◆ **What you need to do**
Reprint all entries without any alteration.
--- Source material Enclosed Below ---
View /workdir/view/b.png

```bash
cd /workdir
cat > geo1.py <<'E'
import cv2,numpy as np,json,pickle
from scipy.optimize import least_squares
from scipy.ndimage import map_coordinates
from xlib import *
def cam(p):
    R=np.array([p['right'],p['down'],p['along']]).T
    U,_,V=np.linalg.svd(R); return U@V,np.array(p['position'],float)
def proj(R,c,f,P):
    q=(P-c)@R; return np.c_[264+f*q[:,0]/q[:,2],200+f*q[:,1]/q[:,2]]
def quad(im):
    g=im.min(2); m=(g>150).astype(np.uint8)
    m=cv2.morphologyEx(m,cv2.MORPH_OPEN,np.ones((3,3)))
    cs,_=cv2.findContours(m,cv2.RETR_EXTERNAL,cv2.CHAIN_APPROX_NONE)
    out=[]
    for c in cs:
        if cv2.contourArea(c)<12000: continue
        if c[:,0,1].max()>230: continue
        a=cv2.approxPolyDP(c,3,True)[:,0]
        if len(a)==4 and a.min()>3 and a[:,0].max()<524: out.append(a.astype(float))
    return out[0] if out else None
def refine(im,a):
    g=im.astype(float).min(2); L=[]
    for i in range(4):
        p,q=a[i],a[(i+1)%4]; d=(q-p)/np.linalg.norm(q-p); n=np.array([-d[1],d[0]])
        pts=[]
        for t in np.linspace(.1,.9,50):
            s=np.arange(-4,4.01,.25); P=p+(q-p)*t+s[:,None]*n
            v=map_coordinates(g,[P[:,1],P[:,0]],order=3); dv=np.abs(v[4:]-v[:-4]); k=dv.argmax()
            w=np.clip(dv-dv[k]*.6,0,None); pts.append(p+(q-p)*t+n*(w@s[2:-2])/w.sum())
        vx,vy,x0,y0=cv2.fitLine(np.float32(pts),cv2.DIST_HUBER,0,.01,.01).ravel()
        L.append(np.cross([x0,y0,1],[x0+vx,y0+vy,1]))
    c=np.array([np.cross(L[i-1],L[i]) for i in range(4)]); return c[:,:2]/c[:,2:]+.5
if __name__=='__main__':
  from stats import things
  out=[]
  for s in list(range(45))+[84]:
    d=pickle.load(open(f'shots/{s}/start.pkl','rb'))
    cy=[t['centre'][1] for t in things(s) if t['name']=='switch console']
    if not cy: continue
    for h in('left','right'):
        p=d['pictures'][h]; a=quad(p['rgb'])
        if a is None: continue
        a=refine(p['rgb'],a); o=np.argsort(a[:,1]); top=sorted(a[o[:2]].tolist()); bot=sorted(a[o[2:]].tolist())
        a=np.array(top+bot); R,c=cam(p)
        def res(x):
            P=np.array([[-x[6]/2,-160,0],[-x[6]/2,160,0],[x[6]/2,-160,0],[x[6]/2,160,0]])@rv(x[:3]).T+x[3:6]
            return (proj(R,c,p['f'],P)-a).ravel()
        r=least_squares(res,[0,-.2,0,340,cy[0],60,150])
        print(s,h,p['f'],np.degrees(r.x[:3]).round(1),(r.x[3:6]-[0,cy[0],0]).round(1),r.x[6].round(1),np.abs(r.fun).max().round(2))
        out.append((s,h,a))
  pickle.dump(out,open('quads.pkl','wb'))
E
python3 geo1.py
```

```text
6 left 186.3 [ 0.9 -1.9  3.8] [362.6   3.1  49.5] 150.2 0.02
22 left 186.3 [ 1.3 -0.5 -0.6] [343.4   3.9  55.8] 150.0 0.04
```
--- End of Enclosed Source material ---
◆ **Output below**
View /workdir/view/b.png

```bash
cd /workdir
cat > geo1.py <<'E'
import cv2,numpy as np,json,pickle
from scipy.optimize import least_squares
from scipy.ndimage import map_coordinates
from xlib import *
def cam(p):
    R=np.array([p['right'],p['down'],p['along']]).T
    U,_,V=np.linalg.svd(R); return U@V,np.array(p['position'],float)
def proj(R,c,f,P):
    q=(P-c)@R; return np.c_[264+f*q[:,0]/q[:,2],200+f*q[:,1]/q[:,2]]
def quad(im):
    g=im.min(2); m=(g>150).astype(np.uint8)
    m=cv2.morphologyEx(m,cv2.MORPH_OPEN,np.ones((3,3)))
    cs,_=cv2.findContours(m,cv2.RETR_EXTERNAL,cv2.CHAIN_APPROX_NONE)
    out=[]
    for c in cs:
        if cv2.contourArea(c)<12000: continue
        if c[:,0,1].max()>230: continue
        a=cv2.approxPolyDP(c,3,True)[:,0]
        if len(a)==4 and a.min()>3 and a[:,0].max()<524: out.append(a.astype(float))
    return out[0] if out else None
def refine(im,a):
    g=im.astype(float).min(2); L=[]
    for i in range(4):
        p,q=a[i],a[(i+1)%4]; d=(q-p)/np.linalg.norm(q-p); n=np.array([-d[1],d[0]])
        pts=[]
        for t in np.linspace(.1,.9,50):
            s=np.arange(-4,4.01,.25); P=p+(q-p)*t+s[:,None]*n
            v=map_coordinates(g,[P[:,1],P[:,0]],order=3); dv=np.abs(v[4:]-v[:-4]); k=dv.argmax()
            w=np.clip(dv-dv[k]*.6,0,None); pts.append(p+(q-p)*t+n*(w@s[2:-2])/w.sum())
        vx,vy,x0,y0=cv2.fitLine(np.float32(pts),cv2.DIST_HUBER,0,.01,.01).ravel()
        L.append(np.cross([x0,y0,1],[x0+vx,y0+vy,1]))
    c=np.array([np.cross(L[i-1],L[i]) for i in range(4)]); return c[:,:2]/c[:,2:]+.5
if __name__=='__main__':
  from stats import things
  out=[]
  for s in list(range(45))+[84]:
    d=pickle.load(open(f'shots/{s}/start.pkl','rb'))
    cy=[t['centre'][1] for t in things(s) if t['name']=='switch console']
    if not cy: continue
    for h in('left','right'):
        p=d['pictures'][h]; a=quad(p['rgb'])
        if a is None: continue
        a=refine(p['rgb'],a); o=np.argsort(a[:,1]); top=sorted(a[o[:2]].tolist()); bot=sorted(a[o[2:]].tolist())
        a=np.array(top+bot); R,c=cam(p)
        def res(x):
            P=np.array([[-x[6]/2,-160,0],[-x[6]/2,160,0],[x[6]/2,-160,0],[x[6]/2,160,0]])@rv(x[:3]).T+x[3:6]
            return (proj(R,c,p['f'],P)-a).ravel()
        r=least_squares(res,[0,-.2,0,340,cy[0],60,150])
        print(s,h,p['f'],np.degrees(r.x[:3]).round(1),(r.x[3:6]-[0,cy[0],0]).round(1),r.x[6].round(1),np.abs(r.fun).max().round(2))
        out.append((s,h,a))
  pickle.dump(out,open('quads.pkl','wb'))
E
python3 geo1.py
```

```text
6 left 186.3 [ 0.9 -1.9  3.8] [362.6   3.1  49.5] 150.2 0.02
22 left 186.3 [ 1.3 -0.5 -0.6] [343.4   3.9  55.8] 150.0 0.04
```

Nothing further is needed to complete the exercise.